Thats right folks. Kari Lake, Law Enforcements friend to the end has a hired a staffer, Kenneth Ulibarri, for Latin American engagement who was formerly involved in drugs, specifically heroin and cocaine distribution, and who once plotted to kill an undercover federal informant. I’m sure that the drug cartels were happy for the hire as they thought the access to Lake was “worth it” in the end.
According to a superseding federal indictment, the Justice Department alleged in 2014 that Ulibarri had “attempted to kill” an FBI informant to stop the informant from testifying at a cocaine distribution and money laundering trial. Ulibarri later admitted in a plea agreement that he had in fact told an undercover FBI informant—while trying to sell him heroin—that Ulibarri knew that the first informant was working for the feds and that he and others “were hiring a hitman to kill” him, for $20,000.
These right wingers are all about telling the public just how these dirty sleazy drug dealers and druggies are destroying America, but they will gleefully hire them to do work for them on the backend without as much as a whimper. Of course they have to have the requisite belief systems in place to be hired. You know, they have to know the Q-anon lingo, be anti-maskers, anti-vaxxers and against CRT and all that bullshit which Ulibarri quickly knew how to fulfill.
He then denounced in that speech “liberal policies that are destroying our country,” including mask mandates, critical race theory, and a college education where kids “come back with purple hair and gay.”
I guess purple hair means you’re gay or some such thing.
Story below:
Arizona Republican governor candidate Kari Lake has made her support for law enforcement a centerpiece of her campaign—but her campaign also employs an interesting character: a convicted criminal who pleaded guilty to battery against a peace officer and who once plotted to kill an FBI informant.
The staffer, Kenneth Ulibarri, previously campaigned with Lake, Salon reported in February. But his official status with the campaign was not known until now. Ulibarri confirmed in a Tuesday phone call with The Daily Beast that the Lake campaign had hired him to manage its “Latino Engagement” efforts.
A man who answered at the phone number listed on Ulibarri’s official campaign ID badge said he was Kenneth Ulibarri and confirmed, only speaking in Spanish, that he handled Latino Engagement for the Lake campaign. They had hired him for that job “several months ago,” he said, then hung up.

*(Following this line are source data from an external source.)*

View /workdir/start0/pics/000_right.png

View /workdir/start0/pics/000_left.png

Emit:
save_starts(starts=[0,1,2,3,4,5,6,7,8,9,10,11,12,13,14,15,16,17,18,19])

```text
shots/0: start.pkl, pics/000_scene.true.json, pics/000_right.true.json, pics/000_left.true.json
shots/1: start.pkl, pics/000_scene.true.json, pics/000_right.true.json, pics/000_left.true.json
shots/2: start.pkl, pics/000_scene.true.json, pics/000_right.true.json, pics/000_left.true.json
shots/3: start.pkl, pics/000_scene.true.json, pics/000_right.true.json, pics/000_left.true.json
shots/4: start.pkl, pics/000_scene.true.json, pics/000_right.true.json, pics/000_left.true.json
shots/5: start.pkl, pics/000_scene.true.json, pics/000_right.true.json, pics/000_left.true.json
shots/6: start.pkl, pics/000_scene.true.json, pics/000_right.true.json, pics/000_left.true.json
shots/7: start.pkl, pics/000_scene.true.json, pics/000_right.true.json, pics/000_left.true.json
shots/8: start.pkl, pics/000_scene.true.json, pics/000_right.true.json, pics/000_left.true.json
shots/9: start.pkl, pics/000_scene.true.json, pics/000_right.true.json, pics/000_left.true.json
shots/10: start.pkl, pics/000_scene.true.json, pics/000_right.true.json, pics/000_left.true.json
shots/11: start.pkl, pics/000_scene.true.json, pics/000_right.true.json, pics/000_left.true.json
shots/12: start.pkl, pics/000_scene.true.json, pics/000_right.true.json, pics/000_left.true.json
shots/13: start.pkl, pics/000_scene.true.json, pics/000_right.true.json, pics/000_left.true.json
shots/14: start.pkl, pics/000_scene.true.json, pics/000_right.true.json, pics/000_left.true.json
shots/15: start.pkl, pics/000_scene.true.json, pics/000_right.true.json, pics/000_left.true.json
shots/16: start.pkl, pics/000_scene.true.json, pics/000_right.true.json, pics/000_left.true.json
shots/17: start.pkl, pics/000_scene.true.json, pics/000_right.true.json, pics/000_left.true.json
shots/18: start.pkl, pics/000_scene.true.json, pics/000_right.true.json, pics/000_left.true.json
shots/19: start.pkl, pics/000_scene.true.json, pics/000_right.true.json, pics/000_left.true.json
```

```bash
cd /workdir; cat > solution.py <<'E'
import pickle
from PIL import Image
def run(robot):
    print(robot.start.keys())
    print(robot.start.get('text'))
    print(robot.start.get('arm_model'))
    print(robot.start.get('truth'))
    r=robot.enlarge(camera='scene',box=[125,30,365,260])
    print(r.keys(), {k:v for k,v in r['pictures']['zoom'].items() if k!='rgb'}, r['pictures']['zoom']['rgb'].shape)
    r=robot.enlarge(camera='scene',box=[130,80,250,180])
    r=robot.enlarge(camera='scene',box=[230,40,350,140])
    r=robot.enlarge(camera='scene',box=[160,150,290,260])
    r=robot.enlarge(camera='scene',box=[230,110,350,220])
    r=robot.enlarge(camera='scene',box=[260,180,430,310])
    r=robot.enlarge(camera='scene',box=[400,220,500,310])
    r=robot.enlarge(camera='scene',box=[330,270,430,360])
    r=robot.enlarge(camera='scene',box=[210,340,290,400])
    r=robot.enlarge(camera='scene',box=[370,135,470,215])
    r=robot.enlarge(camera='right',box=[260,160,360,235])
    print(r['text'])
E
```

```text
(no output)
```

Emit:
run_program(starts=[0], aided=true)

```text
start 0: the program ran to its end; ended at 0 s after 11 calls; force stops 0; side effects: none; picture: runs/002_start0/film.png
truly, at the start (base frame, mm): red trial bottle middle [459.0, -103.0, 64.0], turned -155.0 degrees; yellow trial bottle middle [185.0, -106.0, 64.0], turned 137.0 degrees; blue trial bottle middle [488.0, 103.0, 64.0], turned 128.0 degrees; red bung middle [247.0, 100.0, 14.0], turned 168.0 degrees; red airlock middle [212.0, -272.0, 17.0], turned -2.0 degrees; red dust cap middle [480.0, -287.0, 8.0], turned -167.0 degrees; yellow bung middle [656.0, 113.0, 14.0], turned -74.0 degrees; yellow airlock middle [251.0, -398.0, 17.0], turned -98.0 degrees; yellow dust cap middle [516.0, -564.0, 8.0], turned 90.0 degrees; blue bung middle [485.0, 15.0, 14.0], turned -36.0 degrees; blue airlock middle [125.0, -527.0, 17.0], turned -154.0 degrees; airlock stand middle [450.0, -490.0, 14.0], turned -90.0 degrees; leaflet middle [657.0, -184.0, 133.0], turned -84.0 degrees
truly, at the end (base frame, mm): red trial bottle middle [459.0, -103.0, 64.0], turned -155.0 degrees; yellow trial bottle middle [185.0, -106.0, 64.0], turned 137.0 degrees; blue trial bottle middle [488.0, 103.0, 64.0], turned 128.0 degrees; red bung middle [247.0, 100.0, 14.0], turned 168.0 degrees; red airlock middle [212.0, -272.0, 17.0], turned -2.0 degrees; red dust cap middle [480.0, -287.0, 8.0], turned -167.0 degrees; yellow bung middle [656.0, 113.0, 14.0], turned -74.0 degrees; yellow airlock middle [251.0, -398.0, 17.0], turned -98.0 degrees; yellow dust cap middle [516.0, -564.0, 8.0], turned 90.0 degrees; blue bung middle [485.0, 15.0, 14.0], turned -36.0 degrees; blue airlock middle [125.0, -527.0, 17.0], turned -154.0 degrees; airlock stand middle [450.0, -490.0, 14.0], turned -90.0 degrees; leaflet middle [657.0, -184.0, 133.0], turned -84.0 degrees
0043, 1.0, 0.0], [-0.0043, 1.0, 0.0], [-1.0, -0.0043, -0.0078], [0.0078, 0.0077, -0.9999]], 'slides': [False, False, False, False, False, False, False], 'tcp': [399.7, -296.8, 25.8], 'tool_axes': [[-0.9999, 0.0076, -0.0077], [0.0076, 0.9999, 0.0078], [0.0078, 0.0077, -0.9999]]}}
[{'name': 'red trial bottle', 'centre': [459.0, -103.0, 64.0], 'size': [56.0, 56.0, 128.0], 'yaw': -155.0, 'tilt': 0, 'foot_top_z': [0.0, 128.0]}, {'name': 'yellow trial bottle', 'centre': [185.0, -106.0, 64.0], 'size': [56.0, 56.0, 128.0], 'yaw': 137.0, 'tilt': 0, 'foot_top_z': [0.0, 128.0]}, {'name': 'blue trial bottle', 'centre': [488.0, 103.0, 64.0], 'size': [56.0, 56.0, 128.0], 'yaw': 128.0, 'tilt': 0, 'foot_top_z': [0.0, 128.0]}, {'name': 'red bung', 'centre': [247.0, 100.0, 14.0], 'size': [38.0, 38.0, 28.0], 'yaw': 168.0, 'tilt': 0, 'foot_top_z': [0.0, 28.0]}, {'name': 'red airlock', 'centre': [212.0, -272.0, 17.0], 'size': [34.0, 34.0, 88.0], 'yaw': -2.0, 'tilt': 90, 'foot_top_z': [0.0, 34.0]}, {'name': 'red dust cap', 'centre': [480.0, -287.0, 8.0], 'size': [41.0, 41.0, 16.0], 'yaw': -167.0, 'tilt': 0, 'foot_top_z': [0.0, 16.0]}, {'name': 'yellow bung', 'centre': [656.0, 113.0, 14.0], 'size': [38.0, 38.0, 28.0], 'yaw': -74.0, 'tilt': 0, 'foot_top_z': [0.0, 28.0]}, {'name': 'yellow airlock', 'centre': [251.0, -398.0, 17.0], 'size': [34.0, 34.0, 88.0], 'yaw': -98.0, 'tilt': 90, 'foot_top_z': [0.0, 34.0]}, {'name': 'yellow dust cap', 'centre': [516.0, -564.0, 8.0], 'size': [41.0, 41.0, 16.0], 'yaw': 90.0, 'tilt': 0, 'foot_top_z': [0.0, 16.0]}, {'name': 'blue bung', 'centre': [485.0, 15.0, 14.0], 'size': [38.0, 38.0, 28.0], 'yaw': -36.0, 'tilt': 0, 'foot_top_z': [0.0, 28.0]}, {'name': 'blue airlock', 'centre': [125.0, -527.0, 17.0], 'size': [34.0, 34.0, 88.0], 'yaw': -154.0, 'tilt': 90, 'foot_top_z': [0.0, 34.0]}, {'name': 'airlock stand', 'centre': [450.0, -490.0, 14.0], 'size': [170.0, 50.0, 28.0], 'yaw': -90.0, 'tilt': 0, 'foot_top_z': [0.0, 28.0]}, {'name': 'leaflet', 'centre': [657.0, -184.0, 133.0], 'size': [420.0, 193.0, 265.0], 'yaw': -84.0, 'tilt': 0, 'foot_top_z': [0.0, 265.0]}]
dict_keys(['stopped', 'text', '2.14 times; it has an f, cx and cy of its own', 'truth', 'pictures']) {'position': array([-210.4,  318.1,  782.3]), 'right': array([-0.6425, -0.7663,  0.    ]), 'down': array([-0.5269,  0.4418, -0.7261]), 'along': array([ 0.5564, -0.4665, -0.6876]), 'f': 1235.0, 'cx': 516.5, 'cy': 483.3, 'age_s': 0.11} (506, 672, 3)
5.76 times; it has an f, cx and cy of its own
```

While Ulibarri told The Daily Beast he didn’t speak English well, that isn’t true. He was featured at Lake’s first campaign rally last July, where he joked that his accent came from the land of his birth—“the liberal cesspool of New Mexico.”
He then denounced in that speech “liberal policies that are destroying our country,” including mask mandates, critical race theory, and a college education where kids “come back with purple hair and gay.”
“This country is headed down a dark path, and it’s up to us to stand up and get it on the right path,” Ulibarri told the crowd, invoking his story as a drug addict turned small business owner and youth advocate as a lesson in the power of religious redemption. Lake stands for “everything that I hold near and dear to my heart,” he said.
The Lake campaign did not reply to a request for comment.
The Salon report laid out Ulibarri’s violent criminal history, including targeting law enforcement, which The Daily Beast has independently confirmed through state and federal court records.
According to a superseding federal indictment, the Justice Department alleged in 2014 that Ulibarri had “attempted to kill” an FBI informant to stop the informant from testifying at a cocaine distribution and money laundering trial. Ulibarri later admitted in a plea agreement that he had in fact told an undercover FBI informant—while trying to sell him heroin—that Ulibarri knew that the first informant was working for the feds and that he and others “were hiring a hitman to kill” him, for $20,000.
Ulibarri claimed in his agreement that he had not been serious about the murder plot, but was only using it to try to get more money out of his supposed heroin client.
“In May 2014, I met with a confidential source (CHS1) to discuss selling heroin to CHS1. In those meetings, I told CHS1 that I and some others were hiring a hitman to kill another confidential source (CHS2) for $20,000,” Ulibarri wrote in his agreement, noting that “CHS2” was a “testifying cooperator” in the trial.
He added that he told the first informant that, if he wanted to chip in to the effort, he could pay off some of the money “after the hit.” At the direction of FBI agents, the informant then paid Ulibarri $1,000 and told him “it was CHS1’s contribution towards the hitman,” promising to “pay the remaining amount later on,” Ulibarri wrote in the agreement.